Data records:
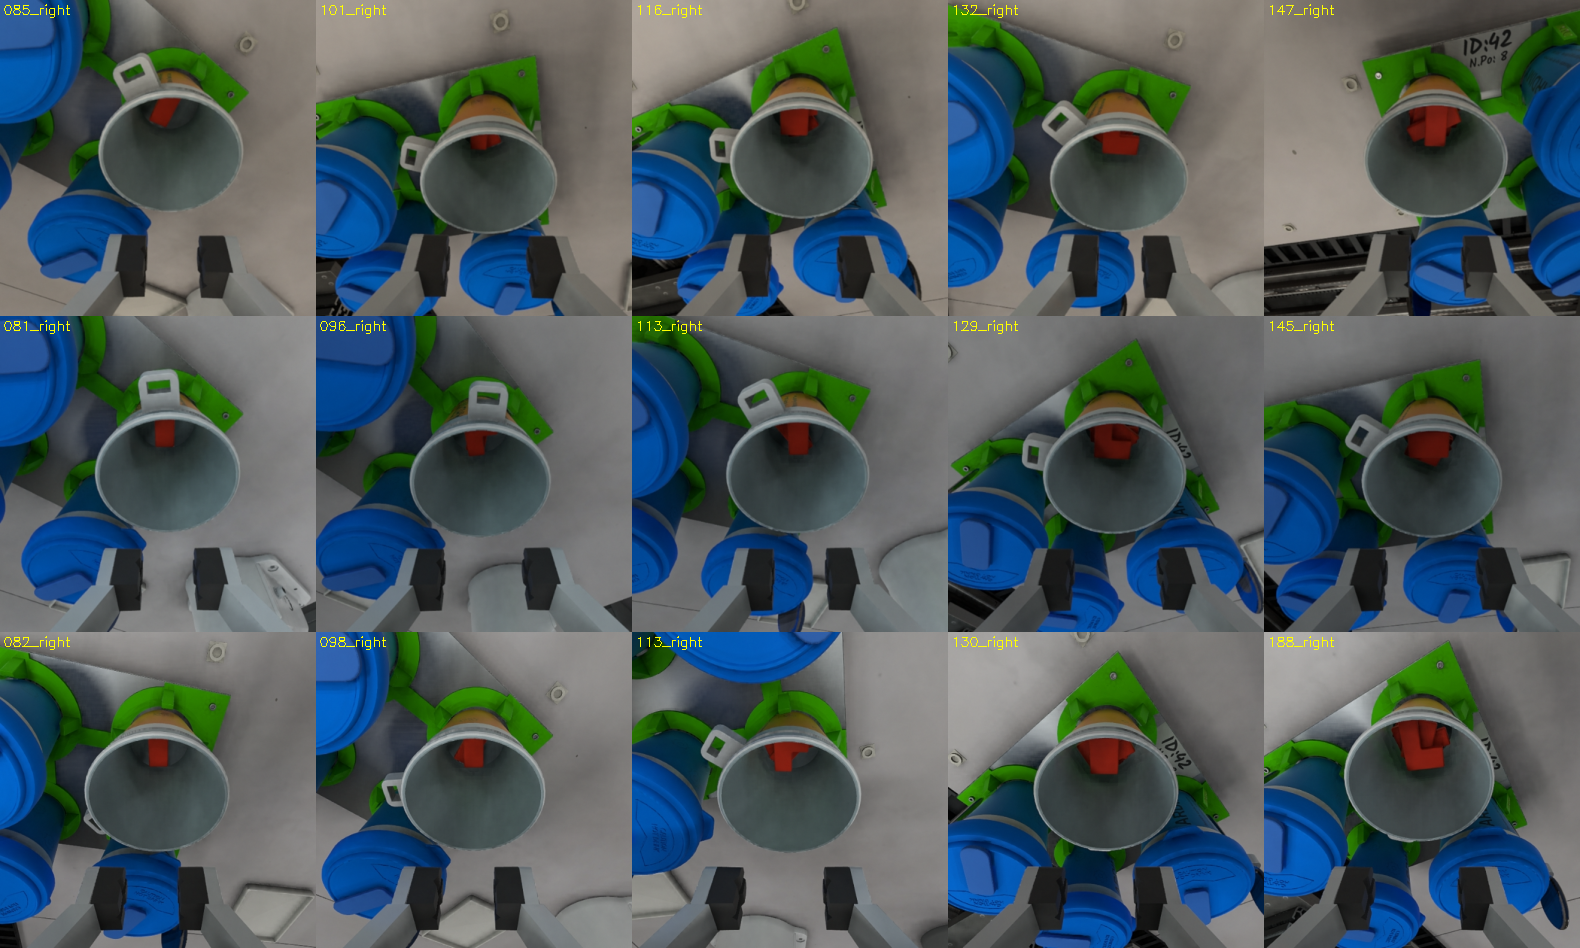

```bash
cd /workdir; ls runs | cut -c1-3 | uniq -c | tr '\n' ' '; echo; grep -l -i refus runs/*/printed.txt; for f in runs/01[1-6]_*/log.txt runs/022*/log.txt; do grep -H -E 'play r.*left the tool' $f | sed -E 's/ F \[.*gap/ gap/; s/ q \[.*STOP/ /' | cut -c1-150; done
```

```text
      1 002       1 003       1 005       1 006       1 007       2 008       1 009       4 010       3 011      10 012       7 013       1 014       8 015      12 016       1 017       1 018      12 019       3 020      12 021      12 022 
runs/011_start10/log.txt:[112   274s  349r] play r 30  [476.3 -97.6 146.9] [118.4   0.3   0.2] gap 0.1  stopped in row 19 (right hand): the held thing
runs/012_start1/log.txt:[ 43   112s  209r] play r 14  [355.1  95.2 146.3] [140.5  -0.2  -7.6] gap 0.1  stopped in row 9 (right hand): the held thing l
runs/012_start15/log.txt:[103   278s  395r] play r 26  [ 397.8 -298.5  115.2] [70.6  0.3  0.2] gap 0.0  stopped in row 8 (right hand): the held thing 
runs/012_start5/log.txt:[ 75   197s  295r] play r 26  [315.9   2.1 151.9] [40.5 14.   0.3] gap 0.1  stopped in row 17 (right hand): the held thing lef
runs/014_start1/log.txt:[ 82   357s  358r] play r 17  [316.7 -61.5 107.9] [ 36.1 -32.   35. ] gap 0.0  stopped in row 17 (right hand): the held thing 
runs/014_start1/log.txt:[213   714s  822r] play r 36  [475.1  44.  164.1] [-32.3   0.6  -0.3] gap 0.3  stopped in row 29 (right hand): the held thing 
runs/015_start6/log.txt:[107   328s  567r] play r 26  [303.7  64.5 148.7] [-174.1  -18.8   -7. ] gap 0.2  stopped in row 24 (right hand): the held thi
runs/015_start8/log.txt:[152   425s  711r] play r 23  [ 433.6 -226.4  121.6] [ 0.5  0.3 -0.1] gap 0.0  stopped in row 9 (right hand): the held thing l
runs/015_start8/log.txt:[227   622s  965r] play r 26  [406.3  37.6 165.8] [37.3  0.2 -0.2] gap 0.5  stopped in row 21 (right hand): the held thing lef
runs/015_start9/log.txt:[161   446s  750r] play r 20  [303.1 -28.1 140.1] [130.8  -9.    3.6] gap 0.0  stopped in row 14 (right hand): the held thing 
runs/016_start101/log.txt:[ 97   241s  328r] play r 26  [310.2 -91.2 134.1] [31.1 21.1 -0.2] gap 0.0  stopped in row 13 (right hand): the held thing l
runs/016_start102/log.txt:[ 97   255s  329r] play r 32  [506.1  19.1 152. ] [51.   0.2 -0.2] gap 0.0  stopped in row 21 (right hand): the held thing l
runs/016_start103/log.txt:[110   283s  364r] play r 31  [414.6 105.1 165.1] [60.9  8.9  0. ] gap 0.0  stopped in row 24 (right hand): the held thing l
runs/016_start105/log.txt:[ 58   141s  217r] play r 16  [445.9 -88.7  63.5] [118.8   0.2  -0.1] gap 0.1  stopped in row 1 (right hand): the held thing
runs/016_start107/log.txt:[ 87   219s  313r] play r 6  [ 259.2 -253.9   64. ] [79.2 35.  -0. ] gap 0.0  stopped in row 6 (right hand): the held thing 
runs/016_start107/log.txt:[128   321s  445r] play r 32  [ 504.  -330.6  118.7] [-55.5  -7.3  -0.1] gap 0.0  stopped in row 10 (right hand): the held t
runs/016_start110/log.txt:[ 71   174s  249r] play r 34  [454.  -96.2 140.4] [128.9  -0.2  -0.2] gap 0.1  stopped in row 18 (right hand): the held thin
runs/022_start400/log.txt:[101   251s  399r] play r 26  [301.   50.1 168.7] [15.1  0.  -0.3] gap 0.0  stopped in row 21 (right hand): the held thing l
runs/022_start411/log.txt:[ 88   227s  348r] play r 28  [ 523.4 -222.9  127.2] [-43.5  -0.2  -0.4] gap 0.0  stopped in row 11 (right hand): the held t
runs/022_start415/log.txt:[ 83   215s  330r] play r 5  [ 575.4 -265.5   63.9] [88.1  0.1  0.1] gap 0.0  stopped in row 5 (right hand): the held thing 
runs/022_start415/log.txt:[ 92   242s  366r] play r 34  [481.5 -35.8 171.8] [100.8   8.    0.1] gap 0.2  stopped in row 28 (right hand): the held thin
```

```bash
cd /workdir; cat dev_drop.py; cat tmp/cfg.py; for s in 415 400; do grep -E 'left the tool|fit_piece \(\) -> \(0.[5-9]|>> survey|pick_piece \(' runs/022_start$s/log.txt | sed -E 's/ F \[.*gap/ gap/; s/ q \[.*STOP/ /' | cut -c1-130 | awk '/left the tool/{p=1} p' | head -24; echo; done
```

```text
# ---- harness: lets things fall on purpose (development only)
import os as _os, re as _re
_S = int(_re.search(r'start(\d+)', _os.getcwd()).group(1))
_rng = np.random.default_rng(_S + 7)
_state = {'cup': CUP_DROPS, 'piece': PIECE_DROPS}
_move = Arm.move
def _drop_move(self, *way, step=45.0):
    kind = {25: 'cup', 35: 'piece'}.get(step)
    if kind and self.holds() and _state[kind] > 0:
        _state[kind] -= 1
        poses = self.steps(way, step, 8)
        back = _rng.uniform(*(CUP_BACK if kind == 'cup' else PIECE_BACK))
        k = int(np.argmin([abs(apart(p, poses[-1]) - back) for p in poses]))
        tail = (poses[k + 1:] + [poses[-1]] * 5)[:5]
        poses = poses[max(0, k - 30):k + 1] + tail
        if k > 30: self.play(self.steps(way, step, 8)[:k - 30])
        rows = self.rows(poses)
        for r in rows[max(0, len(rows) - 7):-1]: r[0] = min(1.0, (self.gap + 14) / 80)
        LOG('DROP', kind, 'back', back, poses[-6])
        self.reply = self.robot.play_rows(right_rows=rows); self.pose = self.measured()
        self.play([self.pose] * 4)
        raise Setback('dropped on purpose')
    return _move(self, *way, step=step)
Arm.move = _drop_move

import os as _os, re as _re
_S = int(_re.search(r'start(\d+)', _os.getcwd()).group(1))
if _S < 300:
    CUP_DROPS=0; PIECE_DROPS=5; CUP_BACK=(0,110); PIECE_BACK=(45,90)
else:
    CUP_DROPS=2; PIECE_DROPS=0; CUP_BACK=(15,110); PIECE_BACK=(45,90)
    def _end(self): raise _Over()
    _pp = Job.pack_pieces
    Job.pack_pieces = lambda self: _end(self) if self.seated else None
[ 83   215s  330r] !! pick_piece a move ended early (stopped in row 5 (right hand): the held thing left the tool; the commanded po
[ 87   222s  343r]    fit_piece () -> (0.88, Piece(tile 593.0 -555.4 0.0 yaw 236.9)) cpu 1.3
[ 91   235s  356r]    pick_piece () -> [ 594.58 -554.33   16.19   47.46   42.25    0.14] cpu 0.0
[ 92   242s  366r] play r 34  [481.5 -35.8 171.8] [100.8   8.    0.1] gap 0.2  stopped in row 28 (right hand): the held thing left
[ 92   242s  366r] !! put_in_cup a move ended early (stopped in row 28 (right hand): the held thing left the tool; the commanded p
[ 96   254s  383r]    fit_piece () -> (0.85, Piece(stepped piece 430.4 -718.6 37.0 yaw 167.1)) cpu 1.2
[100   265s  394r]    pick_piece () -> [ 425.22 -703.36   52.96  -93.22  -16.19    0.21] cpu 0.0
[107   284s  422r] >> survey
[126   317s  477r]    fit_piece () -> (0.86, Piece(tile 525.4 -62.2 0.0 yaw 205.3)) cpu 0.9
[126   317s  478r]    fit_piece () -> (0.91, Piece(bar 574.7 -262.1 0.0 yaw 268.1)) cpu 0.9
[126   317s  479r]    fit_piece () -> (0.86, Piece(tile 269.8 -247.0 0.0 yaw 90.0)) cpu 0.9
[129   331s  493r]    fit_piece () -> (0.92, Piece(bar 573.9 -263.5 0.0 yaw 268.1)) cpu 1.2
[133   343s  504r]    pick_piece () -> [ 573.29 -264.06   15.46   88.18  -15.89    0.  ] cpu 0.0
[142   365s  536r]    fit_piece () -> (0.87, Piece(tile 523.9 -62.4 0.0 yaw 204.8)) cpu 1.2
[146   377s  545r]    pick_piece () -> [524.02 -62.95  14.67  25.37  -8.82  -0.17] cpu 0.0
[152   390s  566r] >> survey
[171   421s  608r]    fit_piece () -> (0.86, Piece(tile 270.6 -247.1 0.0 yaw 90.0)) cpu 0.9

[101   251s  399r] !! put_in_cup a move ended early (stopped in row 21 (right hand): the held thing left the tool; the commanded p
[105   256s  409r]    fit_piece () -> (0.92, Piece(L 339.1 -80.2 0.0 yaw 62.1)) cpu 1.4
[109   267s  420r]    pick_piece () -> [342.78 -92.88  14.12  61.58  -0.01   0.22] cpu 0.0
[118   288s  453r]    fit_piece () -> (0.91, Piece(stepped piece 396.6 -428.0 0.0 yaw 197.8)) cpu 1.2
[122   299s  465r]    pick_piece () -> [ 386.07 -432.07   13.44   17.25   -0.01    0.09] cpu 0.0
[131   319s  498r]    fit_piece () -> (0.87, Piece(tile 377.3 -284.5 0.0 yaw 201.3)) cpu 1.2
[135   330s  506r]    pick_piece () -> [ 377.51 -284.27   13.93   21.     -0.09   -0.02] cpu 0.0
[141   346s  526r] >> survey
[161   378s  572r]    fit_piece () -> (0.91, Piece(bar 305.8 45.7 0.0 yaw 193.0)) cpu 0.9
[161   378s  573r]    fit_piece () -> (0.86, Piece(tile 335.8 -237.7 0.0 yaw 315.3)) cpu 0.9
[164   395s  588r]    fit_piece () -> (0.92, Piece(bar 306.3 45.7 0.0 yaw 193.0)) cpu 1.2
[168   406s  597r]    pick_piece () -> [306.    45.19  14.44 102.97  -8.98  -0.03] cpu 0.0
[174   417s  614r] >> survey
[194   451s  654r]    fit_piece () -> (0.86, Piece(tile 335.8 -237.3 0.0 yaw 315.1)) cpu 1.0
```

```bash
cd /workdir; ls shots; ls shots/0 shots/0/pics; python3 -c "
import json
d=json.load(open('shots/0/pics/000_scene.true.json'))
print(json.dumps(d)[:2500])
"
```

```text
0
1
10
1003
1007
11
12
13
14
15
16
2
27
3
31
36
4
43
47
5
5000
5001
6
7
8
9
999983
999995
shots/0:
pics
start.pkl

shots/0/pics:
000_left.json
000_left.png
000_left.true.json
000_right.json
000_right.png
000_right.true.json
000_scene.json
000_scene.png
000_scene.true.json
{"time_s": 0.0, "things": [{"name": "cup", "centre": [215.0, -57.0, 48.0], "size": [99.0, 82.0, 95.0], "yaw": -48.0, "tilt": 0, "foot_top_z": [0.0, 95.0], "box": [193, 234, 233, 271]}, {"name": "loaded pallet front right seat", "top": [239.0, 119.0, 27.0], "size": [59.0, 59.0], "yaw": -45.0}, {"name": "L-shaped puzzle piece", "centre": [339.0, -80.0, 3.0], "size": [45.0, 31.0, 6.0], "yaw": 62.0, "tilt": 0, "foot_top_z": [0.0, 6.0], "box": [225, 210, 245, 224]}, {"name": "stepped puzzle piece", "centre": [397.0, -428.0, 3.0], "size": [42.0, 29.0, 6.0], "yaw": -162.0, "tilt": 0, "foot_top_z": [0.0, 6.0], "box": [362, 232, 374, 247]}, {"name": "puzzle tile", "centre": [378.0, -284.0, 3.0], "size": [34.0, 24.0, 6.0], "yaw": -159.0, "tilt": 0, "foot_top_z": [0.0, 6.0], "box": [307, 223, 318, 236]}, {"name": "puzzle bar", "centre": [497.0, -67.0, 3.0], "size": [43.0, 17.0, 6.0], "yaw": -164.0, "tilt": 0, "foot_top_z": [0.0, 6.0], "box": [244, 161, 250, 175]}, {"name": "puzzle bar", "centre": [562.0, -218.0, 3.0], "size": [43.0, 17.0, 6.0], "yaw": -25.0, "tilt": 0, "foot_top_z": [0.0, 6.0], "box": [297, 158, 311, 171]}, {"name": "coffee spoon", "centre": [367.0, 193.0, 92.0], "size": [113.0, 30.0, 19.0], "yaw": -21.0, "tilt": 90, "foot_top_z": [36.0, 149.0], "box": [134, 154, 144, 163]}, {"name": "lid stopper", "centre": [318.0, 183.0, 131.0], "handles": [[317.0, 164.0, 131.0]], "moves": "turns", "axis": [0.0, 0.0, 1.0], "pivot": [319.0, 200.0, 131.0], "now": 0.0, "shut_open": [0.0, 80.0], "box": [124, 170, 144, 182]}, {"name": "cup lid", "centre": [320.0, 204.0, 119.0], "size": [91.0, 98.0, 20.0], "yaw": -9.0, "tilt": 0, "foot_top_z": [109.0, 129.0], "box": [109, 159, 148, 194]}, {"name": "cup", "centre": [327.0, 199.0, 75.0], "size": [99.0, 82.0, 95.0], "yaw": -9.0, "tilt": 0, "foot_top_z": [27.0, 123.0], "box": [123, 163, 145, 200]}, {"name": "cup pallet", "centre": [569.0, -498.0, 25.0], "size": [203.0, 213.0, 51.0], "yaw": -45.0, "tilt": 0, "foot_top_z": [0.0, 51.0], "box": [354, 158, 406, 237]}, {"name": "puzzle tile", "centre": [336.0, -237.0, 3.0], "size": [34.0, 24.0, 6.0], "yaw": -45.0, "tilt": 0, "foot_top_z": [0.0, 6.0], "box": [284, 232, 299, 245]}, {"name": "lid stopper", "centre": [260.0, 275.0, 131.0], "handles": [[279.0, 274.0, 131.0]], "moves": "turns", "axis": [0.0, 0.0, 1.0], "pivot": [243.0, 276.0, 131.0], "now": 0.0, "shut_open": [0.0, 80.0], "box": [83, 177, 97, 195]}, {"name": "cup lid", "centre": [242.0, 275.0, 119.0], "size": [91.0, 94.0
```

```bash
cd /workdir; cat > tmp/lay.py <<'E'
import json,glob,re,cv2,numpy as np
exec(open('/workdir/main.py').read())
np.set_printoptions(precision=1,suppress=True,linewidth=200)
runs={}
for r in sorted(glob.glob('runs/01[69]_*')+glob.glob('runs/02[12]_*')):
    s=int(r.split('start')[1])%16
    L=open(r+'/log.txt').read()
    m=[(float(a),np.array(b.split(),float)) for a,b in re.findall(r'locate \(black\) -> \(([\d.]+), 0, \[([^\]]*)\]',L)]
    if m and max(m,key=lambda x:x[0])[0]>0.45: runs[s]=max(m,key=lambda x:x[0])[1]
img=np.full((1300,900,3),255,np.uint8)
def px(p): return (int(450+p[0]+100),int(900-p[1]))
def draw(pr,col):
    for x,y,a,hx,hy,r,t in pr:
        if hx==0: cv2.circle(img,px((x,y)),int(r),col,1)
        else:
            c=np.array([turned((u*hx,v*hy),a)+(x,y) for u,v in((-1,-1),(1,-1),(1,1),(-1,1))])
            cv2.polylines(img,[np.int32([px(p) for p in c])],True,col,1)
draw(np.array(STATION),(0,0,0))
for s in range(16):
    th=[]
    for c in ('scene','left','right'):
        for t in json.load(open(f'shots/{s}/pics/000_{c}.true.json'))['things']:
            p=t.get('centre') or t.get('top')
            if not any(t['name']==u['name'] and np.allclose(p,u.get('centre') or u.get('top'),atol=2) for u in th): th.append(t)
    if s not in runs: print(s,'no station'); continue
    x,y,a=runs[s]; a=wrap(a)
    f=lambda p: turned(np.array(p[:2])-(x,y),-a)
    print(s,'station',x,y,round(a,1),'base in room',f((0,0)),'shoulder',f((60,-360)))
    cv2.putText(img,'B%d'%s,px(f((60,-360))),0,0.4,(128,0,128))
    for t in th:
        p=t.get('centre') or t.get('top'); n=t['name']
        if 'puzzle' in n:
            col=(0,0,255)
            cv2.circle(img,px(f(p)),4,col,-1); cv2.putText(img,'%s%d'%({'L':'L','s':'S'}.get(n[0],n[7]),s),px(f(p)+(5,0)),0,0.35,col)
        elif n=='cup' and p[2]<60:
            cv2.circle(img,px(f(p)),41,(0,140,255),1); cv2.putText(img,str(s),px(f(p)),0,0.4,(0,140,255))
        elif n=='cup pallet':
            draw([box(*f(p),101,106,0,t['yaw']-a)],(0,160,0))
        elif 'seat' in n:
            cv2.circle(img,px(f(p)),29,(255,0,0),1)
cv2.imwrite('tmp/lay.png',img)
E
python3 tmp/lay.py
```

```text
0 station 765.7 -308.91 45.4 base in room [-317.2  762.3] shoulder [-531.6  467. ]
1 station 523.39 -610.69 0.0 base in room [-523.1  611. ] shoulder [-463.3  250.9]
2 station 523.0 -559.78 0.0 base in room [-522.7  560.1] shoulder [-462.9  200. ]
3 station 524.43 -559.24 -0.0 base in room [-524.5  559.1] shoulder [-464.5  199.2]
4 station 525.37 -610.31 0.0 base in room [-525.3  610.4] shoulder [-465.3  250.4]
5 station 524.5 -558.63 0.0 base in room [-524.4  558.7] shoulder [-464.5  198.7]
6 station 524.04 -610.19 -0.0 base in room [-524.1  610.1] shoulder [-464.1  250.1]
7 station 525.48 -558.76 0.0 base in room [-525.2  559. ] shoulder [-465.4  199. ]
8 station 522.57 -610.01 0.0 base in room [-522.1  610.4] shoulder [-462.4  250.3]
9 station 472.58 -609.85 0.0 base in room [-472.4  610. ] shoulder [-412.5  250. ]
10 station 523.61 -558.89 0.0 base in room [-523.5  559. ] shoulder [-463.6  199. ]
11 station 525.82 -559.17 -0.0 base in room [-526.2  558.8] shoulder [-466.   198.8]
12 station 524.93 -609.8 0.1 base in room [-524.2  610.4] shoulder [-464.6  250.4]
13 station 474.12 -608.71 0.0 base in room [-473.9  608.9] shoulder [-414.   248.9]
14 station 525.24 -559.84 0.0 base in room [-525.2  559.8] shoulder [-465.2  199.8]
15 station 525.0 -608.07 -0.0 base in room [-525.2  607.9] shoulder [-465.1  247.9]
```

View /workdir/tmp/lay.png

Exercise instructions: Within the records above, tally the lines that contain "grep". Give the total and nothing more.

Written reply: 2